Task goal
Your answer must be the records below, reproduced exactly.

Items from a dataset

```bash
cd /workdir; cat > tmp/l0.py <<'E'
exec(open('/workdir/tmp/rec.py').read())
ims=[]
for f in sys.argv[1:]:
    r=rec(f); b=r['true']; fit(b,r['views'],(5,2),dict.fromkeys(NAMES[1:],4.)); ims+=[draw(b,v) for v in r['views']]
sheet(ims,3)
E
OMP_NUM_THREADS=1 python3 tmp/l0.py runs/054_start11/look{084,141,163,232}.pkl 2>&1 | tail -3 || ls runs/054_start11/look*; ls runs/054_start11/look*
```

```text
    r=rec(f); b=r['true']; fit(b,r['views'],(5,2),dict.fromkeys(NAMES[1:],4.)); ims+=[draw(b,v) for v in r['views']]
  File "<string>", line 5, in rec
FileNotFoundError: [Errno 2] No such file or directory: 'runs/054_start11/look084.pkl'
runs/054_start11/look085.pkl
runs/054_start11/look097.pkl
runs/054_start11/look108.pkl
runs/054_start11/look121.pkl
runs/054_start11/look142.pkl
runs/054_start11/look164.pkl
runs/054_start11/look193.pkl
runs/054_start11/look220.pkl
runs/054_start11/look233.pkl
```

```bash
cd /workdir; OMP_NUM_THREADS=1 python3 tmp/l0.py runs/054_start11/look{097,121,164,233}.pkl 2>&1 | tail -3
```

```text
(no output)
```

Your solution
```bash
cd /workdir; cat > tmp/l0.py <<'E'
exec(open('/workdir/tmp/rec.py').read())
ims=[]
for f in sys.argv[1:]:
    r=rec(f); b=r['true']; fit(b,r['views'],(5,2),dict.fromkeys(NAMES[1:],4.)); ims+=[draw(b,v) for v in r['views']]
sheet(ims,3)
E
OMP_NUM_THREADS=1 python3 tmp/l0.py runs/054_start11/look{084,141,163,232}.pkl 2>&1 | tail -3 || ls runs/054_start11/look*; ls runs/054_start11/look*
```

```text
    r=rec(f); b=r['true']; fit(b,r['views'],(5,2),dict.fromkeys(NAMES[1:],4.)); ims+=[draw(b,v) for v in r['views']]
  File "<string>", line 5, in rec
FileNotFoundError: [Errno 2] No such file or directory: 'runs/054_start11/look084.pkl'
runs/054_start11/look085.pkl
runs/054_start11/look097.pkl
runs/054_start11/look108.pkl
runs/054_start11/look121.pkl
runs/054_start11/look142.pkl
runs/054_start11/look164.pkl
runs/054_start11/look193.pkl
runs/054_start11/look220.pkl
runs/054_start11/look233.pkl
```

```bash
cd /workdir; OMP_NUM_THREADS=1 python3 tmp/l0.py runs/054_start11/look{097,121,164,233}.pkl 2>&1 | tail -3
```

```text
(no output)
```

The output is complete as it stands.